Then did something good become for me the source of death? Heaven forbid! It is not the Torah that causes spiritual death, rather, it was sin working death in me through something good, so that sin might be clearly exposed as sin, so that sin through the commandment might come to be experienced as sinful beyond measure (7:13). Sin’s deadly character is exposed under the pure light of God’s Torah. The Torah isn’t the problem. We’re the problem. It’s not the Torah that causes spiritual death, it’s our sinfulness of not obeying the Torah. Paul’s point here is that sin is so utterly sinful that it can even pervert and undermine God’s holy Torah. Sin can twist and distort the Torah so that instead of bringing spiritual blessing, as ADONAI intended, it brings spiritual death. It can manipulate the pure Torah of God to deceive and damn people to hell.
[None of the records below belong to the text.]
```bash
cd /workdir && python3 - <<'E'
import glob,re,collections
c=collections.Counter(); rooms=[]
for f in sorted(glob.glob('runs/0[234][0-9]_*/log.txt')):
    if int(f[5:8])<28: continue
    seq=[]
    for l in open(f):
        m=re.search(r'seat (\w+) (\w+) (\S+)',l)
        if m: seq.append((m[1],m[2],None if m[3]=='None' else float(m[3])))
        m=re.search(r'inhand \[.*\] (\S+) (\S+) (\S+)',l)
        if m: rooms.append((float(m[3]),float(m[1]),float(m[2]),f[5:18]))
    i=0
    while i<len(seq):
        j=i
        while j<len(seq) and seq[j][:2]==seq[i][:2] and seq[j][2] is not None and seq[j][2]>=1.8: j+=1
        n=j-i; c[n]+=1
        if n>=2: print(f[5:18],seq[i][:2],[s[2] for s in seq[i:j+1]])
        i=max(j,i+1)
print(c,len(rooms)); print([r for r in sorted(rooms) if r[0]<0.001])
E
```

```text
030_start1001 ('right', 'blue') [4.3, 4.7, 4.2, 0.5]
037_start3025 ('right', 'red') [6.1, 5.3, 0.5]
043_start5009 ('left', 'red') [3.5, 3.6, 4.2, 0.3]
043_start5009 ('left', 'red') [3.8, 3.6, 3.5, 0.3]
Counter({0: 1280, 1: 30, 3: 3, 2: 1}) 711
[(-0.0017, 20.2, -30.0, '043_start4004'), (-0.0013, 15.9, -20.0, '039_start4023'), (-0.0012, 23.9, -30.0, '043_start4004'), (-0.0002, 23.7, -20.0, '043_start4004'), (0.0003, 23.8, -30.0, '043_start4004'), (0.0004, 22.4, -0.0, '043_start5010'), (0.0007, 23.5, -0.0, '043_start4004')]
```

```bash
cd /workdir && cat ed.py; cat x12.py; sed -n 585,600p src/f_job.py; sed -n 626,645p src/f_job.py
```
Such is the awful wickedness of sin.

Dear Heavenly Father, Praise You that though sin is powerful, You are Almighty and have made it possible for us to conquer sin thru Your power. No temptation has taken hold of you except what is common to mankind. But God is faithful – He will not allow you to be tempted beyond what you can handle. But with the temptation He will also provide a way of escape, so you will be able to endure it (First Corinthians 10:13).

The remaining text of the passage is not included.